Scoring the Noam Chomsky/Sam Harris debate: How the professor knocked out the atheist
Harris and Chomsky fans both claim victories over a recent email debate -- but here's the real reason Chomsky won
Skip to CommentsTopics: 9/11, Editor's Picks, Noam Chomsky, Sam Harris, News
Sam Harris, the prominent secularist and neuroscientist, recently exchanged a series of heated emails with Noam Chomsky, a linguist and leading social and foreign policy critic since the 1960s. Their discussion was buzzworthy because both men are well-known public commentators with occasionally overlapping subject matter who have never shared a forum before. Unfortunately for Harris, who reached out to Chomsky initially, the conversation didn’t go as well for him as he seemed to hope it would when he embarked on it.
A great deal of fuss was made, both by Harris and by his fans in comment threads, about Chomsky’s cantankerousness. Some readers are anxious to call the “debate” in Harris’s favor because of it. While Chomsky does clearly evince impatience and frustration with Harris, the rhetorical flourishes which so miffed Harris are typical of Chomsky’s manner: phrases like “As you know” and the rather more cutting, “If you had read further before launching your accusations, the usual procedure in work intended to be serious, you would have discovered…”

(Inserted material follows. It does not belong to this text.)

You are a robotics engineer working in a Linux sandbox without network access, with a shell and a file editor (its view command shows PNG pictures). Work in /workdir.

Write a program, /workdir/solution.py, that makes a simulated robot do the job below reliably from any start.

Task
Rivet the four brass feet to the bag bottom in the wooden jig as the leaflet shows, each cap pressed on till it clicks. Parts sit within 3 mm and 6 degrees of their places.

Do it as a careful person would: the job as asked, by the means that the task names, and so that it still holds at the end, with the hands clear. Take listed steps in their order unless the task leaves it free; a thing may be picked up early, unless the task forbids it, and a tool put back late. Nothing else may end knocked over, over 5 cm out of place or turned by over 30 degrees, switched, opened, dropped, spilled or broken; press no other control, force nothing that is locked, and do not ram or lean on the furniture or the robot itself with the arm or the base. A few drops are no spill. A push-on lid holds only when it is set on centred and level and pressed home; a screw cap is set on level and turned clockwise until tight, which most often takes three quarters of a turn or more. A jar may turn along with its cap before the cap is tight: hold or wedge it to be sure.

Chomsky, who has spoken at the UN more times than maybe anyone who doesn’t work there, is entitled to some impatience and frustration. Most of his discussion with Harris is driven by the question of intent on the part of perpetrators of terror and war. Harris charges, “For [Chomsky], intentions do not seem to matter. Body count is all.” For Harris, however, “Ethically speaking, intention is (nearly) the whole story.”
Chomsky’s infamous comparison of the Al-Shifa pharmaceutical plant bombing to the terror attacks ofSeptember 11 frames the bulk of the conversation. President Clinton ordered the bombing of the Al-Shifa facility in Sudan in 1998. As a result, half of the pharmaceutical supplies of Sudan were destroyed, in particular their malaria medicine, chloroquine. Although only one person was killed by the missile itself, estimations by Chomsky and others place the resultant death toll in the tens of thousands.
Thus, Chomsky drew the analogy to 9/11, though he has since retreated from the comparison to clarify that, actually, Clinton’s bombing likely killed a lot more people. For Chomsky, it’s instructive to note that we treat 9/11 as one of the most horrendous acts ever to take place – which it is – but regard crimes with comparable or greater death tolls, routinely inflicted by powerful nations against weak ones, as a fact of life hardly worth mentioning.
Officially, the Al-Shifa attack was retaliation for the bombing of several embassies in Africa, justified by accusations that the plant engineered chemical weapons for terrorists. Harris assumes an awfully charitable disposition toward Clinton, arguing that the given reasons are sufficient to establish a moral difference between the Al-Shifa bombing and 9/11. Chomsky responds that all leaders profess benign intentions before committing their crimes, and notes that the official reasons fall apart on closer examination. Indeed, Clinton never provided evidence of Al-Shifa’s weapons manufacturing and later investigations demonstrated the facility had no ties to terror.
Chomsky even goes Harris one further, suggesting that Clinton probably didn’t intend to kill thousands of people by bombing Al-Shifa – he simply didn’t bother to consider the human cost. “On moral grounds, that is arguably even worse than murder, which at least recognizes that the victim is human,” Chomsky writes.
Harris goes to great lengths to excuse, or at least place on a lower rung of moral transgression, collateral damage in the West’s War on Terror. Right off the bat, it’s striking that someone arguing about morality with such apparent intellectual vigor would use a phrase like “collateral damage,” engineered to be euphemistic and evasive. To that end, Harris conjures up a fantastical thought experiment to persuade Chomsky that some killings are less monstrous than others. Chomsky is willing to make such distinctions in real cases, and objects to Harris’s insistence that he “ignores the moral significance of intentions.” But he rightly calls Harris’s back-bending attempt to analogize idealized thought experiments with real-world killings “so ludicrous as to be embarrassing.”